CAUSE NO.: 1:18-CV-99-HAB
NANCY A. BERRYHILL,
Acting Commissioner of Social Security
Defendant.
OPINION AND ORDER
Plaintiff Eva Rose Schnetzler seeks review of the final decision of the
Commissioner of the Social Security Administration (Commissioner) denying her
application for disability insurance benefits. The Plaintiff argues that the Commissioner
wrongfully denied an award of benefits and that the Administrative Law Judge (ALJ)
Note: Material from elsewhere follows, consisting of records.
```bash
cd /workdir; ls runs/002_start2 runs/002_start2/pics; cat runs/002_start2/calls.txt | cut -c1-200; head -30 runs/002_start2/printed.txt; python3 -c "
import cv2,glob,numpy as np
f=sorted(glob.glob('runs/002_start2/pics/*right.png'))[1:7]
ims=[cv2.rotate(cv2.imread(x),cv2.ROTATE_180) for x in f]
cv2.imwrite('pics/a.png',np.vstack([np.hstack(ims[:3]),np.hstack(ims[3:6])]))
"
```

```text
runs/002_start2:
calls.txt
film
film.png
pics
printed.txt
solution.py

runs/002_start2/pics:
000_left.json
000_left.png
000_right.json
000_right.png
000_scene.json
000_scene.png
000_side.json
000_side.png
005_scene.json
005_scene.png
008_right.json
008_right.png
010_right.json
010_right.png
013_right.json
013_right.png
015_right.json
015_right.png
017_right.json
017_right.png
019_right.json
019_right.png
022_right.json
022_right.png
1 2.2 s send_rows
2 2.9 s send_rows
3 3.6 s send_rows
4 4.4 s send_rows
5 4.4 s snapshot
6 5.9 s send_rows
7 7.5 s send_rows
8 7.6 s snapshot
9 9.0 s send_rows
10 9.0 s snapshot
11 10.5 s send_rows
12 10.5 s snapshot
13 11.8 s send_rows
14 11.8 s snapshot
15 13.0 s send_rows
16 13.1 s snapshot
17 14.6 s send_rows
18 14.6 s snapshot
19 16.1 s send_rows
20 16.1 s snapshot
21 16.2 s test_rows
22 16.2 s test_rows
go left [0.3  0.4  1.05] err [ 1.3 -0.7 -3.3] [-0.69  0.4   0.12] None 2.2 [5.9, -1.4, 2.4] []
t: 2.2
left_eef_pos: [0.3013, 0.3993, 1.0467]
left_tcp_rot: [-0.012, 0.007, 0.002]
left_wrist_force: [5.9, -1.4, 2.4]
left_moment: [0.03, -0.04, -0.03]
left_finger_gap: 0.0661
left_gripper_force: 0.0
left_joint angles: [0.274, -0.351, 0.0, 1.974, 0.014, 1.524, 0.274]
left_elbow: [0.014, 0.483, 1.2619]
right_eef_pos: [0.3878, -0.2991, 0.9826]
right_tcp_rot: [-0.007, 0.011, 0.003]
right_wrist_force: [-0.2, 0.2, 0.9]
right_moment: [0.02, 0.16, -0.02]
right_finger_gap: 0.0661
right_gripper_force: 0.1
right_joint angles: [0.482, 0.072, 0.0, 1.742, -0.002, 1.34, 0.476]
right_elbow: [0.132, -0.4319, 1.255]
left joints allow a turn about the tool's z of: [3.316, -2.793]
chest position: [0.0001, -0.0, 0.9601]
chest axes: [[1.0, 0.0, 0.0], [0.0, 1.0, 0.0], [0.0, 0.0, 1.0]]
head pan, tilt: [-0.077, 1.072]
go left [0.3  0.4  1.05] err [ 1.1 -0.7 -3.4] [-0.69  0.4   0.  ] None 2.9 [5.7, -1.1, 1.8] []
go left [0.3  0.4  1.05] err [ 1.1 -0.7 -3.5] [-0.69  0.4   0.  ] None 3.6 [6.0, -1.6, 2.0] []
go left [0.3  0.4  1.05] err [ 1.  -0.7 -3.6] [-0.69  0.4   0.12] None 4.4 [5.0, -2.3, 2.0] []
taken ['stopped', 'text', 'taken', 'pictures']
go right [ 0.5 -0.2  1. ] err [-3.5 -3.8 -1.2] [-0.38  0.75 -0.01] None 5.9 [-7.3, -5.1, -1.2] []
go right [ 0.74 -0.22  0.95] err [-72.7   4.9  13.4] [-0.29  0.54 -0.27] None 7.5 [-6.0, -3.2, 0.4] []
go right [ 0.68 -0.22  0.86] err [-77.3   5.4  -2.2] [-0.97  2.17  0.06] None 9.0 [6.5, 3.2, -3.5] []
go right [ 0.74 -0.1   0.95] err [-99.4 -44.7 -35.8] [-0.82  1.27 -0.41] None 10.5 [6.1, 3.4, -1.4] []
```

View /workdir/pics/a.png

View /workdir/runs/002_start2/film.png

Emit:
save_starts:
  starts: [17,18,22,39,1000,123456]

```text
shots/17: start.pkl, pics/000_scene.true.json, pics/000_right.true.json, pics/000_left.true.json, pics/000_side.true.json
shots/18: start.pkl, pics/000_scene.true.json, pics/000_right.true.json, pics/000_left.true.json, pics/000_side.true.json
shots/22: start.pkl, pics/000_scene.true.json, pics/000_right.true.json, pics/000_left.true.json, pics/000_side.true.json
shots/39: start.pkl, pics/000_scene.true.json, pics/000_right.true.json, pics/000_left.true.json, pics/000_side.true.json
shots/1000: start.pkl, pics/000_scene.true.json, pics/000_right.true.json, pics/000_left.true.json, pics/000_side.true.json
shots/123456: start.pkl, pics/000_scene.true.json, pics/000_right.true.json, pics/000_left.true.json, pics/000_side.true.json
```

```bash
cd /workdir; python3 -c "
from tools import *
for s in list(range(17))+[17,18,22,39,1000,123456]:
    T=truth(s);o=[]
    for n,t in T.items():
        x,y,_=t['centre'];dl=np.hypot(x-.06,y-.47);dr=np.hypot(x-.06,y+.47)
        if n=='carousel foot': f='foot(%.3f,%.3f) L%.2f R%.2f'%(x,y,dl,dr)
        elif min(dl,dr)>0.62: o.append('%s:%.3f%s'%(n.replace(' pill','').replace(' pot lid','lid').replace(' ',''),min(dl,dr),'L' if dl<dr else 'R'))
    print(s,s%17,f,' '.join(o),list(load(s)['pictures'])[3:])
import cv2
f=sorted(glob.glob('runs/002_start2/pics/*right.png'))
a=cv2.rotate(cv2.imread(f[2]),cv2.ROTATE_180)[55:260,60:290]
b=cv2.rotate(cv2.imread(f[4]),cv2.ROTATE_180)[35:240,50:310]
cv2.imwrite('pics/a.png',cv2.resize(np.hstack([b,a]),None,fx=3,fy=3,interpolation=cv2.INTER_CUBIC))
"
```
erred: (1) by failing to incorporate the limiting effects from all her medically determinable
impairments into the Residual Functional Capacity (RFC) and failing to make a rational
connection between the facts and the RFC; (2) by overemphasizing her daily activities;
and (3) by failing to give weight to her strong work history. The Defendant argues that
substantial evidence supports the ALJ’s decision and it should be affirmed.
BACKGROUND
On May 4, 2015, the Plaintiff protectively applied for a period of disability and
disability insurance benefits alleging that she had been disabled since July 12, 2013. The
agency denied her claims initially and on reconsideration. After a hearing on June 5, 2017,
an ALJ found that the Plaintiff was not disabled at any time from July 12, 2013, through
March 31, 2017, the date she last met the insured status requirement of the Act. On
February 20, 2018, the Appeals Council denied the Plaintiff’s request for review of that
decision making the ALJ’s decision the final decision of the Commissioner for purposes
of judicial review. See 42 U.S.C. § 405(g); 20 C.F.R. § 404.981. This appeal followed.
STANDARD OF REVIEW
The Social Security Act establishes that the Commissioner’s findings as to any fact
are conclusive if supported by substantial evidence. See Diaz v. Chater, 55 F.3d 300, 305
(7th Cir. 1995). The question upon judicial review of an ALJ’s finding that a claimant is
not disabled within the meaning of the Social Security Act is not whether the claimant is,
in fact, disabled, but whether the ALJ’s findings are supported by substantial evidence
and under the correct legal standard. See Lopez v. Barnhart, 336 F.3d 535, 539 (7th Cir.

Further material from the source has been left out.